All manner of shirts and blouses that are either too tight or too loose, too long or too short.

And you might even find a disproportionate number of people wearing suspenders.

 

4. They serve Eggs Benedict

Source

 

If rice is to hawker centre, then Eggs Benedict is to hipster cafes.

So much so, Singapore's history can be divided into two parts.

Before: When virtually no one had tasted Eggs Benedict.

After: When Eggs Benedict became so widely proliferated because hipster cafes.

Hint: Eggs are cheap. Food costs low.

 

5. They use terms like Third Wave Coffee Movement

Source

 

And you thought academia was the only place to use jargon no one understands. Like Third Wave Feminist Movement.

But it makes sense because when you think about it: Why only savour caffeine, when you can savour it with faux understanding?

 

6. They close at crazy timings, like 6 p.m. daily

 

Hipsters clearly want best of both worlds. Doing non-mainstream things but wanting to keep mainstream office hours.

So what am I supposed to do? Take leave just to go to the cafe?

Hello... I am a real person who holds a real job because I have real bills to pay.

 

7. Cafe-goers hold New Economy Jobs

Source

 

And this is when you understand why the cafe can shut its doors at 6 p.m. and call it a day.

Because if you randomly asked any hipster cafe-goer what they did for a living, chances are, they would tell you they are freelance designers or baristas, or some combination of both.

These vocations are New Economy Jobs that, unlike traditional employment, demand very little responsibility and allow for a lot of flexibility.

Which explains why they can afford to be seated in a cafe at 3 p.m. on a Tuesday feeling quaint.

 

8. The cafe sells merchandise no one actually buys

Source

 

Instead of focusing on putting food on the menu, gewgaws of all kinds line shelves on the wall or form some kind of merchandise corner.

Cafe-goers browse, look whimsically at the goods, inspect them on closer examination and put them back.

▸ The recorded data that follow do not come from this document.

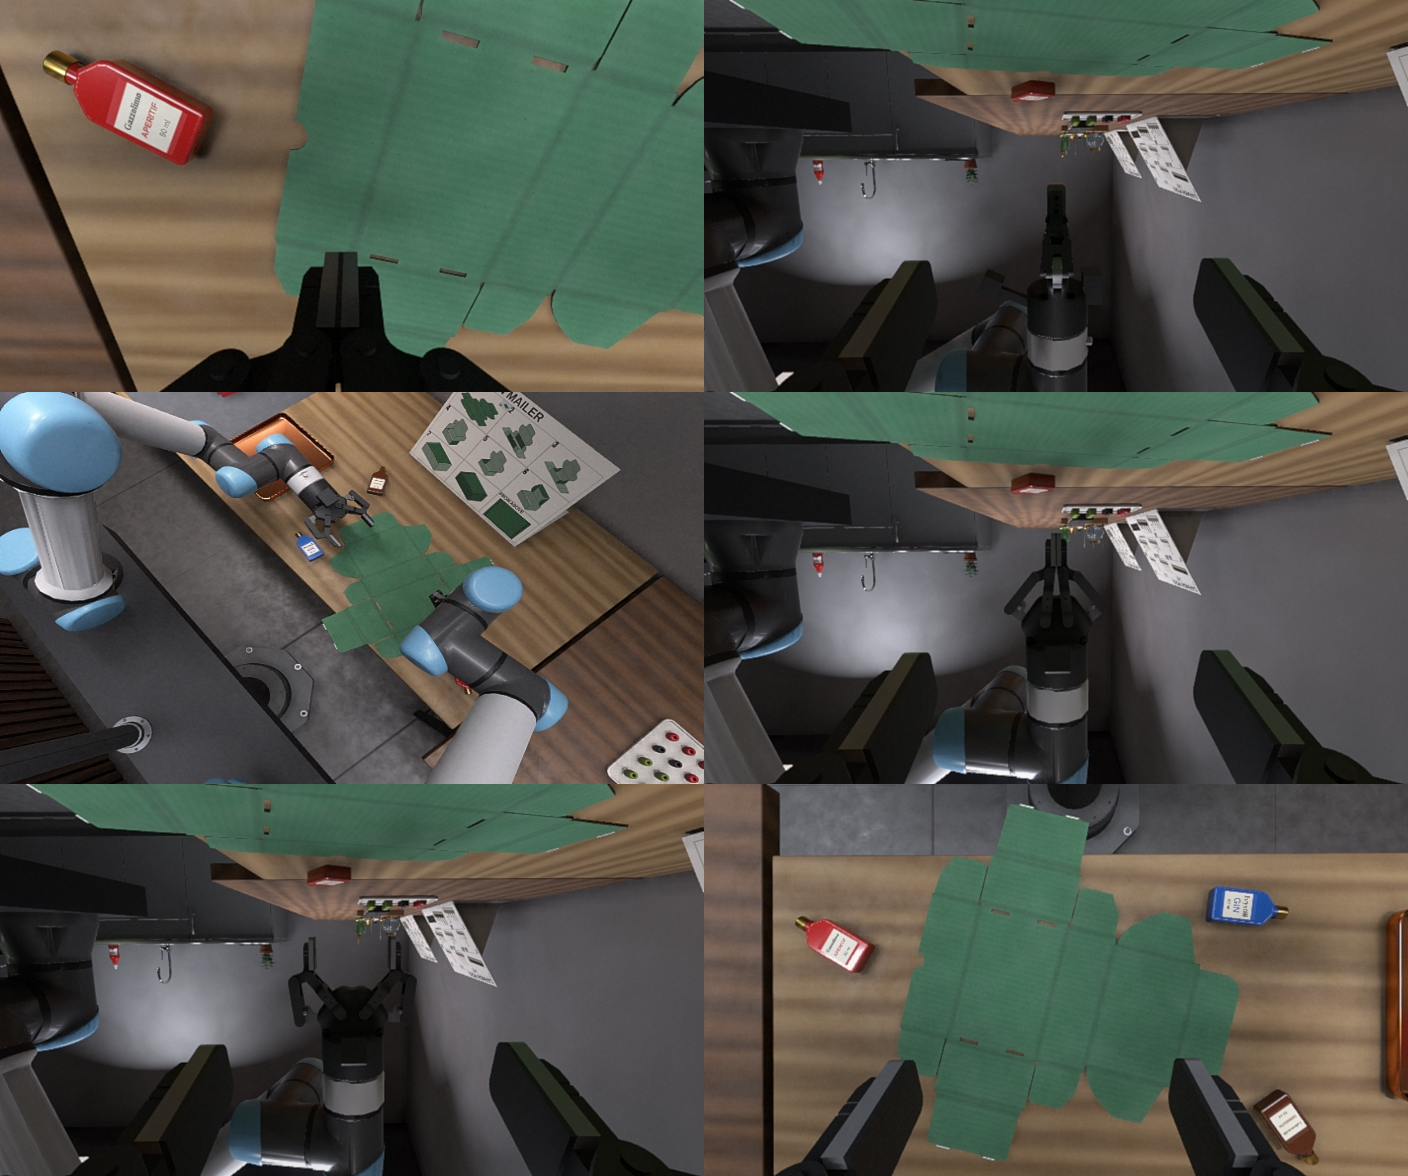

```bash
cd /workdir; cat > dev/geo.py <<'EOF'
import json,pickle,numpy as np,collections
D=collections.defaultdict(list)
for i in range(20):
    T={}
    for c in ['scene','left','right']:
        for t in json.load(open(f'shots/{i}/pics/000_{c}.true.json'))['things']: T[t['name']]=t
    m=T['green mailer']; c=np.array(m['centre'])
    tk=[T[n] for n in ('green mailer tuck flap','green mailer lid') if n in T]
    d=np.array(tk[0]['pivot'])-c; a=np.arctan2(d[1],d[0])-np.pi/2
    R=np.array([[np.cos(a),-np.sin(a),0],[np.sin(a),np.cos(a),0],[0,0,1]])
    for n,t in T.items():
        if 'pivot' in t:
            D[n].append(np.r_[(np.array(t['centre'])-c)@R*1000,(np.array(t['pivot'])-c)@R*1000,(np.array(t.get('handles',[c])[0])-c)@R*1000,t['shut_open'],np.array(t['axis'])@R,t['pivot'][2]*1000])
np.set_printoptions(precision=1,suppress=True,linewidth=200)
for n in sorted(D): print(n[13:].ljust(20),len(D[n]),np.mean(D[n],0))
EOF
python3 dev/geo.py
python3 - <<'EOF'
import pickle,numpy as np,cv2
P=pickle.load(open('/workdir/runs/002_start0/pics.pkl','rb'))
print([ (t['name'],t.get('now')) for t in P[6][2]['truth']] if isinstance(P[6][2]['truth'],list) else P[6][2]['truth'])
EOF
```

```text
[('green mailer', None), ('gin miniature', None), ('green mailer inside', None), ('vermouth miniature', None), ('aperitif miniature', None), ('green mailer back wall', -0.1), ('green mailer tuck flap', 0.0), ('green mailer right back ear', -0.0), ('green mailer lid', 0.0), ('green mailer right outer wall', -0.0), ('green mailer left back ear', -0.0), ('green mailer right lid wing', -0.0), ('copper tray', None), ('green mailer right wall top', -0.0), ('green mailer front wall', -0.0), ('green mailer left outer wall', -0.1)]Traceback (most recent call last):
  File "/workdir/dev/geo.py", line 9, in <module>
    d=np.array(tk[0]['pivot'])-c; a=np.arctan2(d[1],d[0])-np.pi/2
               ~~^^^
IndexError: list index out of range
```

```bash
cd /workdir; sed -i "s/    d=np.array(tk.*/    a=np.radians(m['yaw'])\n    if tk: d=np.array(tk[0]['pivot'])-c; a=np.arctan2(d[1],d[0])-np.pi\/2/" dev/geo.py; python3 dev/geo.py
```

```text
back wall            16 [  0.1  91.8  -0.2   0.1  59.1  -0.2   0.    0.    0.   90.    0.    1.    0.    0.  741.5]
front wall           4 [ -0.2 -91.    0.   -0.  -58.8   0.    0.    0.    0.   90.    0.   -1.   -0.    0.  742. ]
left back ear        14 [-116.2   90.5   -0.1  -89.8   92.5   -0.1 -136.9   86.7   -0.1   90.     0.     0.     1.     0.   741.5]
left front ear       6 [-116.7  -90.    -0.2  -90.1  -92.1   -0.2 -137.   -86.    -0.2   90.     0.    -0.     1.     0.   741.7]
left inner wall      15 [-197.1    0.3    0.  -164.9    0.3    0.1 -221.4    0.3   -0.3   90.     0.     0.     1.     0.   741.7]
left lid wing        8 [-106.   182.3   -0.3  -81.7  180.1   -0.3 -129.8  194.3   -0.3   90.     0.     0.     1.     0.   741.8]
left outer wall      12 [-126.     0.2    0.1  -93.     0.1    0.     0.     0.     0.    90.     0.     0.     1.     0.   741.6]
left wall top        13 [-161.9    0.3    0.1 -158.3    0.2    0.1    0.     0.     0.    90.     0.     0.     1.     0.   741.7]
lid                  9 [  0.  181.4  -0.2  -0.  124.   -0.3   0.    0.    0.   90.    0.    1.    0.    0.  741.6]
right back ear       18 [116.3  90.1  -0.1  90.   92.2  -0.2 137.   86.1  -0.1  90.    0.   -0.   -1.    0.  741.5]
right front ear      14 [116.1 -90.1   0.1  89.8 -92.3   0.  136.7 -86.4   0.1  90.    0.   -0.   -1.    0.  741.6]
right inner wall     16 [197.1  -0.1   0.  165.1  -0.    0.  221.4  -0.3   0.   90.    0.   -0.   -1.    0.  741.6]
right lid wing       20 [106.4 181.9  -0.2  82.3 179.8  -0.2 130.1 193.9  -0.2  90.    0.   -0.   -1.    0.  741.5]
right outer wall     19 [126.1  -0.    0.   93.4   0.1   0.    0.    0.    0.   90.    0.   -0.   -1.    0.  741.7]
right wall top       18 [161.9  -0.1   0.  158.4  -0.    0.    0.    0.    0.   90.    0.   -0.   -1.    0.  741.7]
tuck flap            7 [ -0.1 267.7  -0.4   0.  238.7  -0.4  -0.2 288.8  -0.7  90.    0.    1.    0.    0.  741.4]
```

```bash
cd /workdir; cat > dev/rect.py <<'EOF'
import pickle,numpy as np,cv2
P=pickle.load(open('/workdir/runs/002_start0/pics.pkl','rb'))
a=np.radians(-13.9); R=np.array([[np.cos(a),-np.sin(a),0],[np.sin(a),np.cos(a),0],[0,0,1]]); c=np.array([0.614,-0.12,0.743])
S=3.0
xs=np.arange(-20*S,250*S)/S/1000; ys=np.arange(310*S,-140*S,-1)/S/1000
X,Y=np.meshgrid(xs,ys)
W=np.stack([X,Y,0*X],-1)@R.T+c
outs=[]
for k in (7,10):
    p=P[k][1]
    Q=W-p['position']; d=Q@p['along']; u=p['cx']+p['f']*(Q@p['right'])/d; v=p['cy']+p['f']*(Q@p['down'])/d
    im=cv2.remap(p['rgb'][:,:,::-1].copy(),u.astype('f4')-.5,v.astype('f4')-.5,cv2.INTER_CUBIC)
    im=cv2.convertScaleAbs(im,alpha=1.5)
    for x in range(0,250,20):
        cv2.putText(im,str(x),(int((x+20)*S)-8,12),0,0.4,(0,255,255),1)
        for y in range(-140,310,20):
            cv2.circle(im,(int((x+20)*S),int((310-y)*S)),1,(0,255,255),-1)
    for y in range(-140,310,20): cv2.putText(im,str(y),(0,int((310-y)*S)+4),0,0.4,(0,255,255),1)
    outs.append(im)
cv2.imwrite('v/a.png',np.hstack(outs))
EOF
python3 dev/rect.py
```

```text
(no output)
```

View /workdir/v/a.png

These items include notepads that are too pretty to write on. Hand-knitted pencil warmers. Envelop holders that double up as bird's nest to convey the idea it was put together by someone who owns an Etsy account.

 

9. The cafe looks way better on Instagram

Source

 

The cafe wouldn't have existed if it weren't for Instagrammable moments.

 

10. Everybody who told you they've been there, said they've been there only once

Source

 

Because visiting again is too mainstream.

 

Articles you may like:

12 cafes in S’pore that are so new, hipsters haven’t even heard of them yet

13 cafes in & around Jalan Besar that scream ‘This is more hipster than Tiong Bahru!’

Is it accurate to say that the F&B scene in S’pore is brutal? Yes

5 no-nonsense places to eat in Orchard where you won’t find pretentious food bloggers

You’d order 30 kosong, 20 egg just to spend your morning watching this Bedok prata girl flip them

5 other average sushi places to bring your girlfriend on her birthday to make her angry

Lavender Food Square at Jalan Besar closing down to make way for rent-seeking capitalists

Longhouse food centre property at Upper Thomson Road bought at $678,000, sold for $45.2 million

 

Top photo from here

Find Mothership.SG on Facebook and Twitter.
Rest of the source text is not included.